Сила условностей еще ярче проявляется в живописных и скульптурных портретах, популярность которых существенно возрастает после 1500 года. Лица все больше и больше приобретают индивидуальные черты, особенно на посмертных изображениях, так как заказчики требуют, чтобы портретист добивался полного сходства с покойным. Многие художники изображают самих себя — Ганс Гольбейн Младший, Лукас Кранах Старший, Альбрехт Дюрер, который еще и ведет дневник. Биограф Паоло Джовио собрал коллекцию из 400 портретов великих людей, причем 70 из них — женские. Он разместил их в своей вилле на берегу озера Комо. Однако большинство произведений в коллекции — групповые портреты. Как это было принято в то время, изображение введено в контекст семьи или официальной деятельности (так изображались дожи и епископы): личность все же рассматривалась не сама по себе, а как часть целого. Тем самым облегчался труд издателей: достаточно было опубликовать один портрет, чтобы показать лица сразу нескольких персонажей. По иронии судьбы, Альбрехт Дюрер, буквально завороженный собственным обликом, представлен в книге на одной гравюре с гуманистом Геммой Фризиусом, и в памяти современников остался не столько его собственный образ, сколько его произведения [74].

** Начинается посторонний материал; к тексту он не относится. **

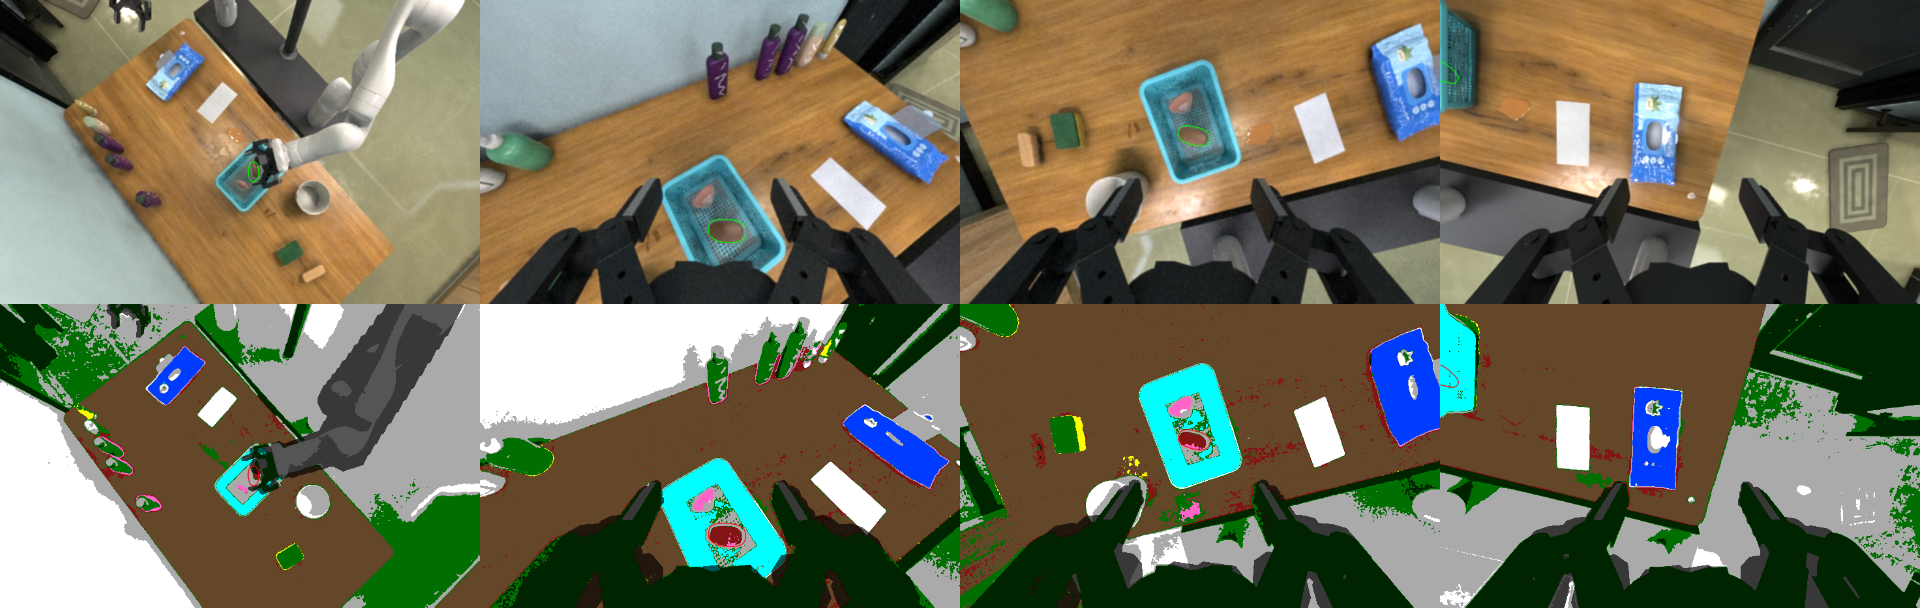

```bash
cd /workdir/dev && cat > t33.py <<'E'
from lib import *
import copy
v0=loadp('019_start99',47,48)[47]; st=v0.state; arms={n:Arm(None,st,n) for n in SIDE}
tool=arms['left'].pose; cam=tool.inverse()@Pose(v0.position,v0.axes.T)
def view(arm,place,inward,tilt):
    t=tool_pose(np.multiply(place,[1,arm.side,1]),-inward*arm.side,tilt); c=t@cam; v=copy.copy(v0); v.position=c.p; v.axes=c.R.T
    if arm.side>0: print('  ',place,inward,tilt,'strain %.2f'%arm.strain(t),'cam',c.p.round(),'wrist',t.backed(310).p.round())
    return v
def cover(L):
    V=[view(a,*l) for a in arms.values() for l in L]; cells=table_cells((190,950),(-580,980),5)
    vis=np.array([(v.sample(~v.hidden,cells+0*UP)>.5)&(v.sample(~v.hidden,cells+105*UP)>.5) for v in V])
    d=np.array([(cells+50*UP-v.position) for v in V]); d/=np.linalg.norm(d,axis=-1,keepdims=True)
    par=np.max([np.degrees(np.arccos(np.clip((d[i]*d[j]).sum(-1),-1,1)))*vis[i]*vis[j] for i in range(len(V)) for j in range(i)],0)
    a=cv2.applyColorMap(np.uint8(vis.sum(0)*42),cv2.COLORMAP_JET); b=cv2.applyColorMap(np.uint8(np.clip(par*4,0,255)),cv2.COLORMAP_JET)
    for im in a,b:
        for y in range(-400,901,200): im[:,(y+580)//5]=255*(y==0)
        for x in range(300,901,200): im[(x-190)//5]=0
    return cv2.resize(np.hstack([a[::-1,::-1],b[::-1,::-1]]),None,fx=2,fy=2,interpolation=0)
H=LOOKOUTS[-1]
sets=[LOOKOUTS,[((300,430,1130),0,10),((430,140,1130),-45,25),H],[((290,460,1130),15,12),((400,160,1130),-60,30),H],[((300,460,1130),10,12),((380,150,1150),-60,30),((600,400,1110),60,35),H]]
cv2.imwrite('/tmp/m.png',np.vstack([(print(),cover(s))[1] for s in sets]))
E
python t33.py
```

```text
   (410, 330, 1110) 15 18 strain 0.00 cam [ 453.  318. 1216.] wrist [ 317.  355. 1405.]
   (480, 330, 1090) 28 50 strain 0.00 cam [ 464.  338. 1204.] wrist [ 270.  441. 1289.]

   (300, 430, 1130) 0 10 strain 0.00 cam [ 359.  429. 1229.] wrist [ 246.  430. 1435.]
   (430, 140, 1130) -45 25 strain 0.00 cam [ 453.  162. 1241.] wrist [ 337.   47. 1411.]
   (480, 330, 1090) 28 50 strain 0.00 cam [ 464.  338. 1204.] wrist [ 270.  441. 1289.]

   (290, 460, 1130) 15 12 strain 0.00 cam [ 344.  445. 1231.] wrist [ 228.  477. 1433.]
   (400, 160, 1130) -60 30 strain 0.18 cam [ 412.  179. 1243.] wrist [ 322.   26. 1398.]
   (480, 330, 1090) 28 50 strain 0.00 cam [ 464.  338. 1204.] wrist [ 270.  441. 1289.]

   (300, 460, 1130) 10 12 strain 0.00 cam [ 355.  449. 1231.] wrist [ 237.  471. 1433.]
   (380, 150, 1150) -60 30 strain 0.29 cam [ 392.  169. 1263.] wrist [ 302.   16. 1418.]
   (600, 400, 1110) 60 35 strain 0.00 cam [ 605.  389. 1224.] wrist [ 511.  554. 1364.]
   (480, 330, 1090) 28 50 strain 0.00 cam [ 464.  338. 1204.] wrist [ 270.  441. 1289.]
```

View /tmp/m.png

Неоспоримо, что личность в XVI веке выходит на первый план в культуре, однако очевидно и то, что чаще всего она прячется под покровом коллектива. Ценность личности в ее собственных глазах проявляется скорее в виде способности как можно полнее отвечать ожиданиям других. Личность не представляет себя центром вселенной, так как это значило бы оскорбить Господа Бога. Благочестивые люди видят себя только в контексте коллектива. Старый воин-гугенот Агриппа д’Обинье живет в женевском уединении, переживает горечь поражения и, как он считает, отступничество любимого военачальника Генриха Наваррского, который пошел на соглашение с католиками. Он пишет книгу мемуаров в назидание потомкам. Но он не говорит о себе в первом лице и называет книгу «Жизнеописание Агриппы д’Обинье, написанное им самим для его детей». Спасение души возможно только в самоотречении. Однако использовать свой жизненный опыт во благо общества еще не означает впасть в грех Гордыни. Именно на этой почве и расцветает жанр автобиографии.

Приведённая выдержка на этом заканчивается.